藤原氏は、日本に本社がある製薬企業主導の臨床試験数が年々減少する一方、米国承認・日本未承認の新有効成分の過半数がEBP起源である状況を説明した。EBPによる医薬品開発は、早期開発は単一国に依頼し、国際共同治験を選ばない手法を取る。
藤原氏は「治験実施医療機関の選定で重視するのは治験をスムーズに行える能力で、重要なのは英語によるコミュニケーション」と語った。英語で契約し、IRB(治験倫理審査委員会)審査などコミュニケーションの取れる医療機関をEBPは選択しているとした。
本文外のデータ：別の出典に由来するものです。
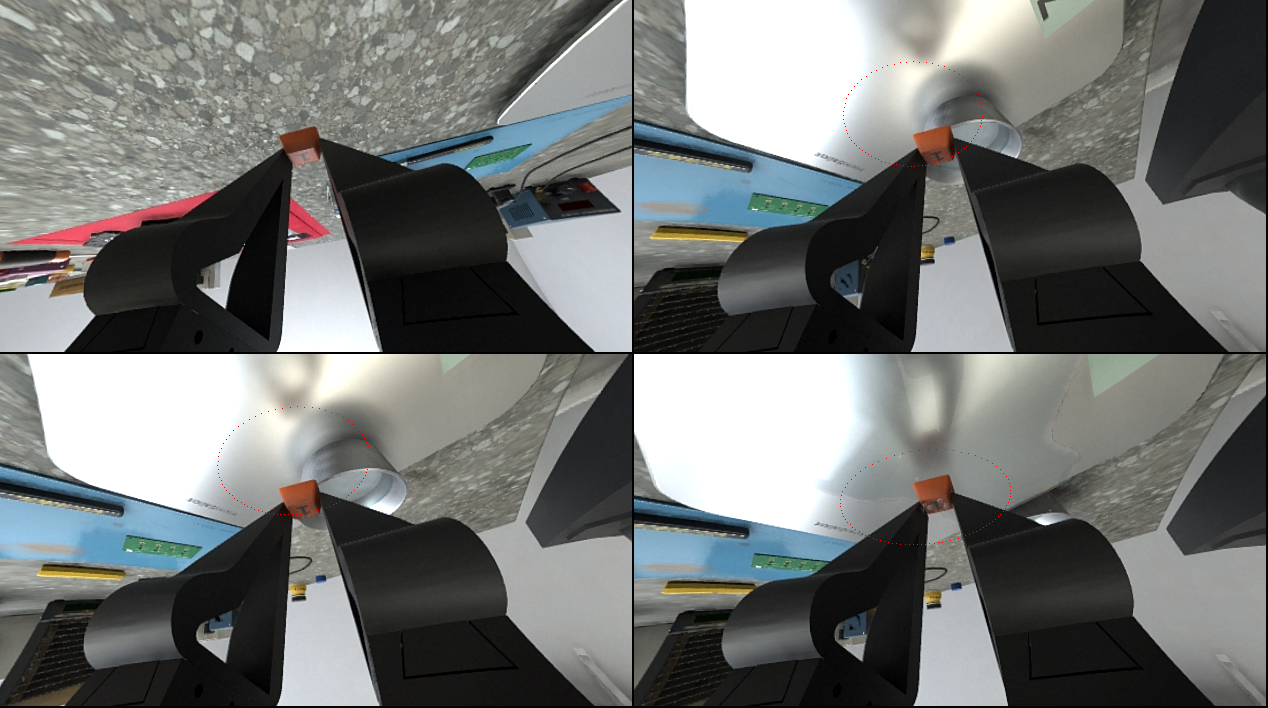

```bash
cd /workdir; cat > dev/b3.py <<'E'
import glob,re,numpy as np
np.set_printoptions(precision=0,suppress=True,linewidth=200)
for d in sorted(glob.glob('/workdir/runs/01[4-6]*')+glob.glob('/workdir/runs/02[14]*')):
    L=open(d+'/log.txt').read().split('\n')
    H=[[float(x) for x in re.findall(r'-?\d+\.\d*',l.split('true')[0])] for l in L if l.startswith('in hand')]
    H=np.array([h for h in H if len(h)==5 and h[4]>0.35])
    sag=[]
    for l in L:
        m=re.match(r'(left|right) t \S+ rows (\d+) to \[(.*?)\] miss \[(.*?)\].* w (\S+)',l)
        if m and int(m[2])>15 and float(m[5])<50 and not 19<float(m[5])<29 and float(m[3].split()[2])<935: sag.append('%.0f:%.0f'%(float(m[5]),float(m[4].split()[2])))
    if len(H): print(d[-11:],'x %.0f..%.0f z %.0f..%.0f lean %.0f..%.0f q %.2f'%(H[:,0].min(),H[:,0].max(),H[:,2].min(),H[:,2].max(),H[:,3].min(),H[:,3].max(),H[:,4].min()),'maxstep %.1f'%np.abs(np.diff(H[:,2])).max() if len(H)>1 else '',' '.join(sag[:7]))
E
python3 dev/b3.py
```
医療機関の科学的レベルが高いことも条件に挙げた。「医療機関の科学的レベルが高いことが世界的に認知され、治験責任医師も世界で認知されていないと依頼は来ない」とし、「EBPに選ばれる医療機関にならないといけない。SMOやCROに頼りすぎる医療機関は淘汰される」と警鐘を鳴らした。
また、「長年、様々な公的研究費を投入し続けてきたシーズ開発だけでは、わが国の創薬力回復・維持は不可能」と指摘。世界に通用する臨床試験成績を早く取得でき、有望なシーズが国際的な目線で選別される開発環境を醸成する施策を求めた。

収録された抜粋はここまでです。